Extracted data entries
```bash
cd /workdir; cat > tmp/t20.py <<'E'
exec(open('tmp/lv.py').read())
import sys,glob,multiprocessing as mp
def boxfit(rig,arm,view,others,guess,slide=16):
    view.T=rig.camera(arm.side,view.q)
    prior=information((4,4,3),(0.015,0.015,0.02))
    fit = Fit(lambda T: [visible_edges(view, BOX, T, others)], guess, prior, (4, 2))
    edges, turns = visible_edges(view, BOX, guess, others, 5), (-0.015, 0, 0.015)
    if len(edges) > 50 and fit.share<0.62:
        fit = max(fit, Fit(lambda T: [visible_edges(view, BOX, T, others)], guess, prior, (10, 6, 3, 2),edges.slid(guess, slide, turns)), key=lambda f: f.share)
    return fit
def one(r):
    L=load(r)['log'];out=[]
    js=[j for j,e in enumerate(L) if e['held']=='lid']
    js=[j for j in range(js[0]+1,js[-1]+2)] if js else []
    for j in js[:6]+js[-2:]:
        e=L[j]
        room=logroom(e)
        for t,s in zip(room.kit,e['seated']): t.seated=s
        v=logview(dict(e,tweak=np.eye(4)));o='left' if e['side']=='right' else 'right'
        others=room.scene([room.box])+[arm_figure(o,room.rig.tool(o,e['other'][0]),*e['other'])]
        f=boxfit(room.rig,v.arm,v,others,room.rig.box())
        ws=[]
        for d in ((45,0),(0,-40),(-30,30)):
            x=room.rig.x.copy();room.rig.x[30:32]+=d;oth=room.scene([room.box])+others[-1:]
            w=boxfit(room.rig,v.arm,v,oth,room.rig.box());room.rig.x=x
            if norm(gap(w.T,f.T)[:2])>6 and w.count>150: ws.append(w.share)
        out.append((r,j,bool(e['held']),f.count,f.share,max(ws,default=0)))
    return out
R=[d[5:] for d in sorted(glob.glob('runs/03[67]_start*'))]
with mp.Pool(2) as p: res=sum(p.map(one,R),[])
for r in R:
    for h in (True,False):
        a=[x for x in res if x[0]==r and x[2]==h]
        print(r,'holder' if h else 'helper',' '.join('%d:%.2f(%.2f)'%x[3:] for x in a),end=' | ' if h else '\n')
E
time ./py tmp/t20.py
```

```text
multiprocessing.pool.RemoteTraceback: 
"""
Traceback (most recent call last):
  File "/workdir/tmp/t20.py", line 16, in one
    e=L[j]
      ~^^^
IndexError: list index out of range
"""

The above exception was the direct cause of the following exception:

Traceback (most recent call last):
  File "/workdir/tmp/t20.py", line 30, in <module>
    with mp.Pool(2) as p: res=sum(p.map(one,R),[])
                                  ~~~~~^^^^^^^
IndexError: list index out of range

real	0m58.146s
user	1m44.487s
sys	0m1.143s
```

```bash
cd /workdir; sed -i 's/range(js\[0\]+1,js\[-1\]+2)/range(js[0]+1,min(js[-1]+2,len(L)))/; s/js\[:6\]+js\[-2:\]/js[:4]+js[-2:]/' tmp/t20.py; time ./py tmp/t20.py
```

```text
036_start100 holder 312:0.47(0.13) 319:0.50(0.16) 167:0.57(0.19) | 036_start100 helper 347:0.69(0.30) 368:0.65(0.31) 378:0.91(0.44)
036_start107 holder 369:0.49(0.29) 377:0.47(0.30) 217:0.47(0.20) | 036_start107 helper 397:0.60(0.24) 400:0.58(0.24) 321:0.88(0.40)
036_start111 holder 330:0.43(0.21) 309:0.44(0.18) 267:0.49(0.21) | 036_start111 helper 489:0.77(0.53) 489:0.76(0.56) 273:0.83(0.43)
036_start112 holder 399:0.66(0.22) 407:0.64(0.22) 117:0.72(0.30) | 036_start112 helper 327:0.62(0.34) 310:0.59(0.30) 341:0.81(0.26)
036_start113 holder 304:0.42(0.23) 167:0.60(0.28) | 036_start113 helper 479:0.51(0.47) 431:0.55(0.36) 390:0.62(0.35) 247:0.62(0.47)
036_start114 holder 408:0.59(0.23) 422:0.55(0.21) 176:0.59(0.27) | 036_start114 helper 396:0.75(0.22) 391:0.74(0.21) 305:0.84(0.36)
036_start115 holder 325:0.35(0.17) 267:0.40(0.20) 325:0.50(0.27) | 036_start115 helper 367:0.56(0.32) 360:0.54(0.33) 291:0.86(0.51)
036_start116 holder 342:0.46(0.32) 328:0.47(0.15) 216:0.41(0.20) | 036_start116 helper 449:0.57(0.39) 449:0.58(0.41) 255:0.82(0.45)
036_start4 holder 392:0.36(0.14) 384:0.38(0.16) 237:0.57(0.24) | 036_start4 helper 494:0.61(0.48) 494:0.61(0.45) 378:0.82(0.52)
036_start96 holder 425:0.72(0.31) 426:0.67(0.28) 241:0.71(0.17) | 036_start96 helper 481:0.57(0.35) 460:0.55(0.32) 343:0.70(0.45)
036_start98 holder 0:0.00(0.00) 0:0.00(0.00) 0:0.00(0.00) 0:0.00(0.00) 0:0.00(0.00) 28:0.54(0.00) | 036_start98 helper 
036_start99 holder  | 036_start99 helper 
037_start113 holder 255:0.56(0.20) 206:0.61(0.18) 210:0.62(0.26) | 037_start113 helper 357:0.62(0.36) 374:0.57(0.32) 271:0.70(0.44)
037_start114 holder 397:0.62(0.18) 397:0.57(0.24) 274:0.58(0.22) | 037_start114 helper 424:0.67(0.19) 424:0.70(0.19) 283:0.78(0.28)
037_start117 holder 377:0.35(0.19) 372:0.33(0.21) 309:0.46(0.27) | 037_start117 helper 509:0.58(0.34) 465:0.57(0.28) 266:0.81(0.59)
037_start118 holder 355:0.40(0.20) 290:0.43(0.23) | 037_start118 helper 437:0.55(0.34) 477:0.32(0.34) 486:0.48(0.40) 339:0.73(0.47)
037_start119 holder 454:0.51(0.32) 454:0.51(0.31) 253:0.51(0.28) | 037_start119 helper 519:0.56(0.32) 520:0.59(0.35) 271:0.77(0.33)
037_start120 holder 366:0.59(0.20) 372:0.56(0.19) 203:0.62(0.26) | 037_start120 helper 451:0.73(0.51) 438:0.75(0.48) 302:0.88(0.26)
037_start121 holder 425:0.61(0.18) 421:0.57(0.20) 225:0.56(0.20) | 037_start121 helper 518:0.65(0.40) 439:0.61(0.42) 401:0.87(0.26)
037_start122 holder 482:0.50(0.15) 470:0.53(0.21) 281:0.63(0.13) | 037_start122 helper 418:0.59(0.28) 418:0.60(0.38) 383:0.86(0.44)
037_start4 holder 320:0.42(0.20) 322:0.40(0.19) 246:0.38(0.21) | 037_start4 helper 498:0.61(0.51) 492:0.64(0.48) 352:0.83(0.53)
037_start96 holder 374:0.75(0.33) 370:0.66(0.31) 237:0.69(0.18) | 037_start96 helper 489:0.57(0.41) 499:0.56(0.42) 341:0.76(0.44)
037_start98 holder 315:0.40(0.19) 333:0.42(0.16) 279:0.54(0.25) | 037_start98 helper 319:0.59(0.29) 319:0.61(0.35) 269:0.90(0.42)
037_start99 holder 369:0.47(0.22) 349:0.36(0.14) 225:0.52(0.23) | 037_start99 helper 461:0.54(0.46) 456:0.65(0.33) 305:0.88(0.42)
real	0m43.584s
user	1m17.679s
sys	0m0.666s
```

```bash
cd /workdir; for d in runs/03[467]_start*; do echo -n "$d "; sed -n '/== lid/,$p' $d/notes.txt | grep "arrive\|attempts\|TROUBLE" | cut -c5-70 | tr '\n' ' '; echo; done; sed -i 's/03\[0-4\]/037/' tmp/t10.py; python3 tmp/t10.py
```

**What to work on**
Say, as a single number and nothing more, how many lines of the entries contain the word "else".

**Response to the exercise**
3